Alcohol Saves the Planet

The future of booze-fueled machines.


Give your car a drink, save the planet, and end dependence on foreign oil. That's more or less the plan George W. Bush unveiled during his State of the Union message earlier this week, in which he also declared his intention to "fund additional research in cutting-edge methods of producing ethanol, not just from corn, but from wood chips and stalks, or switch grass." By throwing tax dollars at research on how to turn vegetation into alcohol to burn in our cars and trucks, Bush hopes to move the country "beyond a petroleum-based economy, and make our dependence on Middle Eastern oil a thing of the past."

Currently, about 3.4 billion gallons of ethanol for fuel is produced from fermenting sugars and starches derived from corn. This ethanol is blended into gasoline in the United States and is equal to about 2 percent of all gasoline sold by volume and 1.3 percent of its energy content. The federal Energy Policy Act of 2005 requires that 7.5 billion gallons of renewable fuels be blended into gasoline by 2012 and the government offers a $0.51 per gallon of ethanol tax credit. A federal government study in 2005 envisioned biofuels replacing 30 percent of petroleum consumption by 2030.

The motivations behind the push for ethanol vary. For farmers and farm state politicians it's another agriculture subsidy.

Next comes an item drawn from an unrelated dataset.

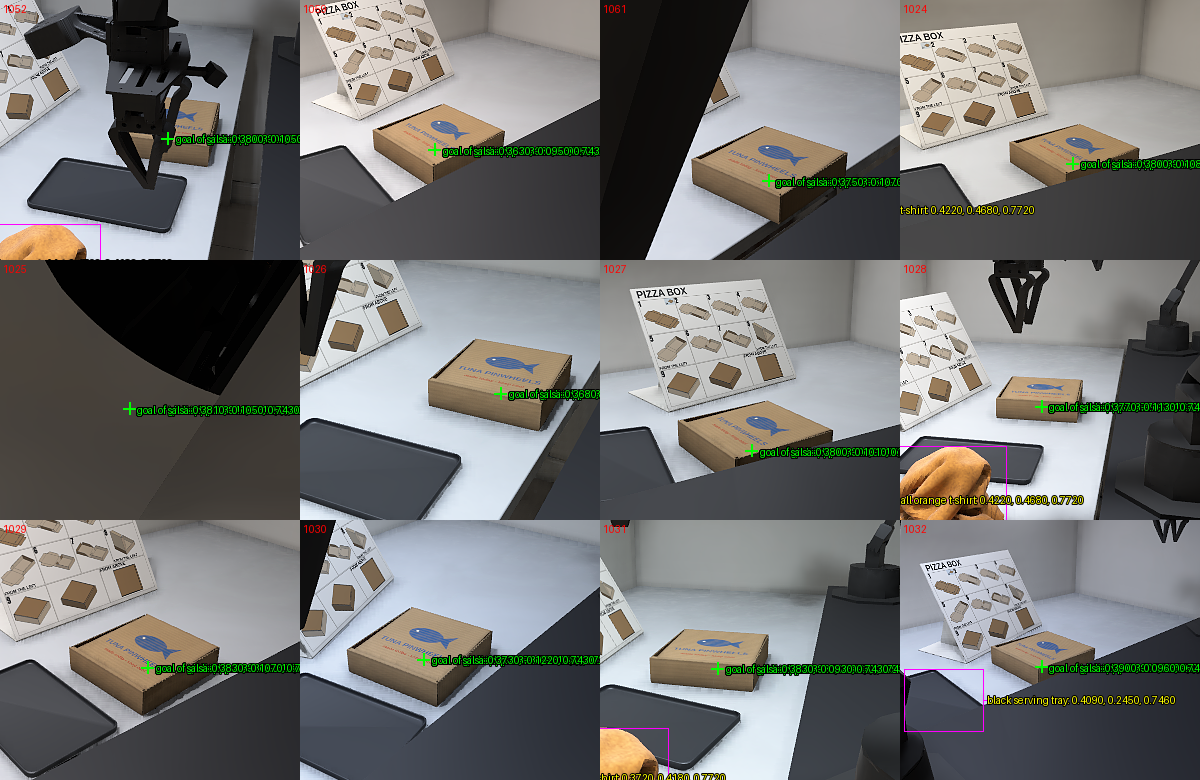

For foreign policy hawks, it's a way to free our country from dangerous dependence on unstable and hostile regimes. It's also an answer to peak oilers who claim that the world is about to run out of fossil fuels. Environmentalists see ethanol as fuel that does not add more man-made heat-trapping gases to the atmosphere and thus helps curb global warming. But will producing alcohol to burn in internal combustion engines really save the planet and cut dependence on foreign oil? Maybe.

For years, scientists have been fighting over whether making ethanol from crops uses more energy than it produces. On negative side stand Cornell University ecologist David Pimentel and University of California-Berkeley environmental engineer Tad Patzek. They published a study last July that found that producing ethanol using crops used 29 to 57 percent more fossil fuel energy than it saved.

Last week, the Energy and Resources Group at UC-Berkeley headed by Alex Farrell published an analysis in Science of six energy balance studies on producing ethanol, including the Pimentel and Patzek study, and came to the opposite conclusion. The Berkeley team found that current methods of producing ethanol from crops, chiefly corn, generate about 20 percent more energy than they use. Farrell argues that the Pimentel and Patzek study included out-of-date information and did not count the co-products such as animal feed that result from ethanol production. Stay tuned—this spat among ecologists and environmental engineers is far from over.

In any case, most researchers agree that turning what is essentially food into fuel is not a good strategy in the long term. As President Bush mentioned, they envision a future of biorefineries churning out ethanol from non-food biomass including wood chips, corn stalks, willow trees, and switch grass. The idea is that the tough cellulose and lignin that hold plant cells together can somehow be broken down into simpler sugars and starches that can be fermented into ethanol. One problem—producing ethanol in this manner costs way too much now.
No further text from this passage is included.